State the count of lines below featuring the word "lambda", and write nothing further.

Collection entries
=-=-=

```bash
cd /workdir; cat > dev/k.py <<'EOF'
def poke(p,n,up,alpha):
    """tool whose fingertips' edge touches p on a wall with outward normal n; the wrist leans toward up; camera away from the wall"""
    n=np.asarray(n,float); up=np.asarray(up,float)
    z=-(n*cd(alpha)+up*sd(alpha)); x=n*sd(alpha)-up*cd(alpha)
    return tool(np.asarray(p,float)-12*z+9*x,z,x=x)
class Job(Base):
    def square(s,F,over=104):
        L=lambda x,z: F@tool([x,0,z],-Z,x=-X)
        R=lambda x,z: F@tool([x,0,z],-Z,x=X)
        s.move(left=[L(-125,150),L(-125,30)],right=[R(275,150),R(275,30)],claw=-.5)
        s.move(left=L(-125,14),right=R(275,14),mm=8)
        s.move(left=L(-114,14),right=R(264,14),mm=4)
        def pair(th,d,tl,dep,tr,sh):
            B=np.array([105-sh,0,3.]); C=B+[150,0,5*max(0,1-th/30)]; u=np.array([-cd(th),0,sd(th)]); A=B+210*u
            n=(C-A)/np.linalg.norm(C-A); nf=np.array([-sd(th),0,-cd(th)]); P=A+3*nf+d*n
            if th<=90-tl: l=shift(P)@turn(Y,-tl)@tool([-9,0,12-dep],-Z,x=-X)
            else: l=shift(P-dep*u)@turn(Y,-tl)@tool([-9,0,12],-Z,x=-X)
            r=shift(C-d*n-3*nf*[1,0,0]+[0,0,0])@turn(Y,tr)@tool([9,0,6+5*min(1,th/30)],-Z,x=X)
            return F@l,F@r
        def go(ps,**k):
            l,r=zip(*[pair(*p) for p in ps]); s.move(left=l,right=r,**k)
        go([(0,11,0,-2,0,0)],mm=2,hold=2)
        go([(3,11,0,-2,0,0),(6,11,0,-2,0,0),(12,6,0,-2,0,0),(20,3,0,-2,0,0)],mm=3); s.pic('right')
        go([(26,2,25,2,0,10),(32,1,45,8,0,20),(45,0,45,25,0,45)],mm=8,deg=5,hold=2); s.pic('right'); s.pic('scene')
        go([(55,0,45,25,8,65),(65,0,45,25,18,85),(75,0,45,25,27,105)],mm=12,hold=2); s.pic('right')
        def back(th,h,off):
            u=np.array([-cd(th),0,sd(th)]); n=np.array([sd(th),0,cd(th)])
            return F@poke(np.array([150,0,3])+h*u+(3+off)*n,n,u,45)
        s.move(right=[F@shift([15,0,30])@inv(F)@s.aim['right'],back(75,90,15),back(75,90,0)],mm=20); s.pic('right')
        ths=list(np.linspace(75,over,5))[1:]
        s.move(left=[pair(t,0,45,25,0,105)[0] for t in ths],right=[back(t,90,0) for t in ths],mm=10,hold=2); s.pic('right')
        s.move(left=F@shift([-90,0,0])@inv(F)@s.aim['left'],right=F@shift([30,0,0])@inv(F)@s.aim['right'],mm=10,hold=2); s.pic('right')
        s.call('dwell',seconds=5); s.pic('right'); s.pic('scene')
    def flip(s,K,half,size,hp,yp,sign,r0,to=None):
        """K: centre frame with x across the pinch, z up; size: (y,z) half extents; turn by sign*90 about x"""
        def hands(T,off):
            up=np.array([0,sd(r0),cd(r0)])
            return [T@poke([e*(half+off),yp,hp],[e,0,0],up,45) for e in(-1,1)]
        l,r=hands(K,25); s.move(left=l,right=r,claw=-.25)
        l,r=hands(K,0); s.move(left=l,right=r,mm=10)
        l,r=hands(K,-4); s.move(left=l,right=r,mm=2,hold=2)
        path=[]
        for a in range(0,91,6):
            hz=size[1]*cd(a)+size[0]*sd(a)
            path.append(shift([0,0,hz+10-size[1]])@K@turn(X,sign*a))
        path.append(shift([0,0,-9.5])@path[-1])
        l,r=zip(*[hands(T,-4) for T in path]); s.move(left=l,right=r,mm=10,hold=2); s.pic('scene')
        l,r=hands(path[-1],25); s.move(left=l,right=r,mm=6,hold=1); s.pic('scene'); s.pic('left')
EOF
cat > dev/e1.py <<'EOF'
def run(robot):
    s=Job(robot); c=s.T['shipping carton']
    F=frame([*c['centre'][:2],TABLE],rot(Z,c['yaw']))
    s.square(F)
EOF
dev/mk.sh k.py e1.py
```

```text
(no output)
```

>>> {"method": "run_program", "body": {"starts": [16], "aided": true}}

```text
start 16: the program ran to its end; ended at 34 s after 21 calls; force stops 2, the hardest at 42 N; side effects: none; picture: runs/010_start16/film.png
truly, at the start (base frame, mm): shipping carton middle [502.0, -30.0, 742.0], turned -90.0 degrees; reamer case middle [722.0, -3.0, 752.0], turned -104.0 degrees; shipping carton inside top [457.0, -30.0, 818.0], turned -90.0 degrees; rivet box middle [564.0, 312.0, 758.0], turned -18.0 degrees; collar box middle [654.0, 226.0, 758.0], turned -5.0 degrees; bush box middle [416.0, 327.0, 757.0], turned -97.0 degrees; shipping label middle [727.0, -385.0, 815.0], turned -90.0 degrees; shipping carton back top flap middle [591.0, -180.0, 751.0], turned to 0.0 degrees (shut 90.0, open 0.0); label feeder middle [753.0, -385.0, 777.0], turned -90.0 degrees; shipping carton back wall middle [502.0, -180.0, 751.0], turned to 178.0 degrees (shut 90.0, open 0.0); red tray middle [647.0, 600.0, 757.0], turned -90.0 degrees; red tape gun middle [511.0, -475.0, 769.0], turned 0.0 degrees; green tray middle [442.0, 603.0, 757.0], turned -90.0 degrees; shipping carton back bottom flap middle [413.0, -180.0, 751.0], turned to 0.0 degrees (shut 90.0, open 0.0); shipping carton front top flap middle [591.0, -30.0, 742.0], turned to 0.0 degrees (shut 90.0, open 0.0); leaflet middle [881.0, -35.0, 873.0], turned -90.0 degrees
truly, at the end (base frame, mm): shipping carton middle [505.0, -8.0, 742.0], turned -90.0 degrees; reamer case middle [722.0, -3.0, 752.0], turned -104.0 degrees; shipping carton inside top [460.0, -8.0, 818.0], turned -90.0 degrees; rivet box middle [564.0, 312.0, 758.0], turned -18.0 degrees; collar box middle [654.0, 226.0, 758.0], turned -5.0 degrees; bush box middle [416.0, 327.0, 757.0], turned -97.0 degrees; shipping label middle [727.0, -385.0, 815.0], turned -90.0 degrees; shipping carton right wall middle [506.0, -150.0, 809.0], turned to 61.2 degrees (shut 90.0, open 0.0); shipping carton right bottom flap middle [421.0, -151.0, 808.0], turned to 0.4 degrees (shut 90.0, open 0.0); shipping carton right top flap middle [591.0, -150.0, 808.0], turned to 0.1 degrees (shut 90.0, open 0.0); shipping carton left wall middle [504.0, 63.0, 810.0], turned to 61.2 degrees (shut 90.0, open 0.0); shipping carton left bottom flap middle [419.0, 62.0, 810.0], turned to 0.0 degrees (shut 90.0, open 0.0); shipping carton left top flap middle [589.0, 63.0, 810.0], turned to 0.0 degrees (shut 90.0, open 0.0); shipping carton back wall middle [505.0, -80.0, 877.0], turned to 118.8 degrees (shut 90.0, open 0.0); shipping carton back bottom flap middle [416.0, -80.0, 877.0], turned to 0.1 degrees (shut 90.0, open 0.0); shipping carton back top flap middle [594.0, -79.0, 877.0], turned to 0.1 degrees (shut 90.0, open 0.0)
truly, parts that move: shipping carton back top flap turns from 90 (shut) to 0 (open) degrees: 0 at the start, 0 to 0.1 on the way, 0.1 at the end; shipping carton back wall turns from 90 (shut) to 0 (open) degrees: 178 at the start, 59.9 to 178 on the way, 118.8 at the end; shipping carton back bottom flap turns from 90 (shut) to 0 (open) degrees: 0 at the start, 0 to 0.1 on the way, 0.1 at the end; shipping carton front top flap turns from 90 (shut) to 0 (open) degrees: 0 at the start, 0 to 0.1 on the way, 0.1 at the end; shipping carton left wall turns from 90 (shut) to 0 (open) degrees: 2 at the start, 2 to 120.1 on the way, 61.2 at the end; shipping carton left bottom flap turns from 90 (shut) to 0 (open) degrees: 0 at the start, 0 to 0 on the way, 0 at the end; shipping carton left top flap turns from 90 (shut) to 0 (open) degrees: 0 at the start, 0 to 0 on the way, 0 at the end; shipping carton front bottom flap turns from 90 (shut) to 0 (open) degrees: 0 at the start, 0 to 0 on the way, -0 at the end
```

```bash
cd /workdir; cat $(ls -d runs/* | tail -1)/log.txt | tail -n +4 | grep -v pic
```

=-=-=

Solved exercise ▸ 2